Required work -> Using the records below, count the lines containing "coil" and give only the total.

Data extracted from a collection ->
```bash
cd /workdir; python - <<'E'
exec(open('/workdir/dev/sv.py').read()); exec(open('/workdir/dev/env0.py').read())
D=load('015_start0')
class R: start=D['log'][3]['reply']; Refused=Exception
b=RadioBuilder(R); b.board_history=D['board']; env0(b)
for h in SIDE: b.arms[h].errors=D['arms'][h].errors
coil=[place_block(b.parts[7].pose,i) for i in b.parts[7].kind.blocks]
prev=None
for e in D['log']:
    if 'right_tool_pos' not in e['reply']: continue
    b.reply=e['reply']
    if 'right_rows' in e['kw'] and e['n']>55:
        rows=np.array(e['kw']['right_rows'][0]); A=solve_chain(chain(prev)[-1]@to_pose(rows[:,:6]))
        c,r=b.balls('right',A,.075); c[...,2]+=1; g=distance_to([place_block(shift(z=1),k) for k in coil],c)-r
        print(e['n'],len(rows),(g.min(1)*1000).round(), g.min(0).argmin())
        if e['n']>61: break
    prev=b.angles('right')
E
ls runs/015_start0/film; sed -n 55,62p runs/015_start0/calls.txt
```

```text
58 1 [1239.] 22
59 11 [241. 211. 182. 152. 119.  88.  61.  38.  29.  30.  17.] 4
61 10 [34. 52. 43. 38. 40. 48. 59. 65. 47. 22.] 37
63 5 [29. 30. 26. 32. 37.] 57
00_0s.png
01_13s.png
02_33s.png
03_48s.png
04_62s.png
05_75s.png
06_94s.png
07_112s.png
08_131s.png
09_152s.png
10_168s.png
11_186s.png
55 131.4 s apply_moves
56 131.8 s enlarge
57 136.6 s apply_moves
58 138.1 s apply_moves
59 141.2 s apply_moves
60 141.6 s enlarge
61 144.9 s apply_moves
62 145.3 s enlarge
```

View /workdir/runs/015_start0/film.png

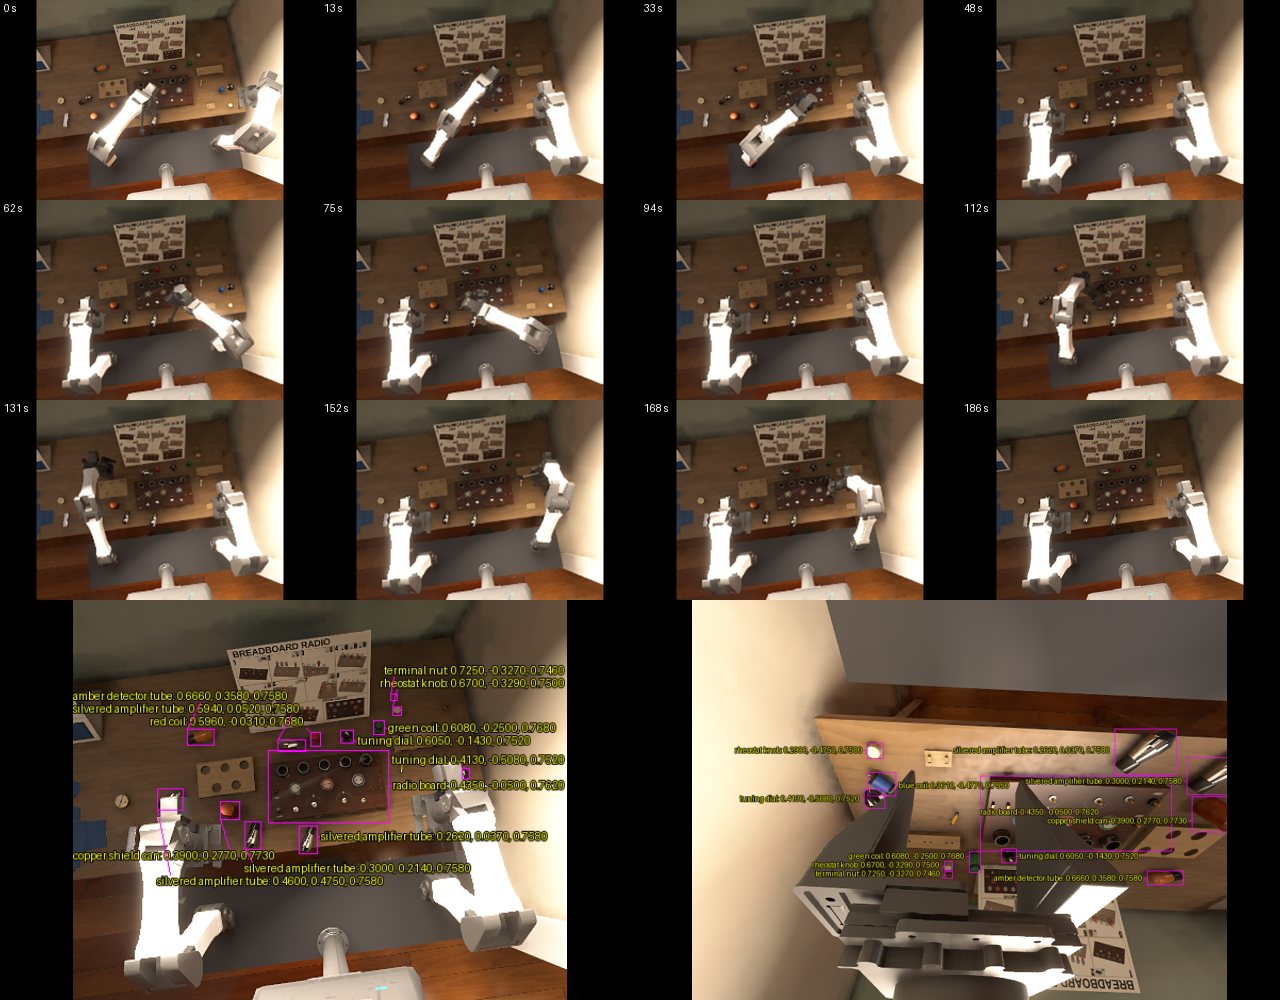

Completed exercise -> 2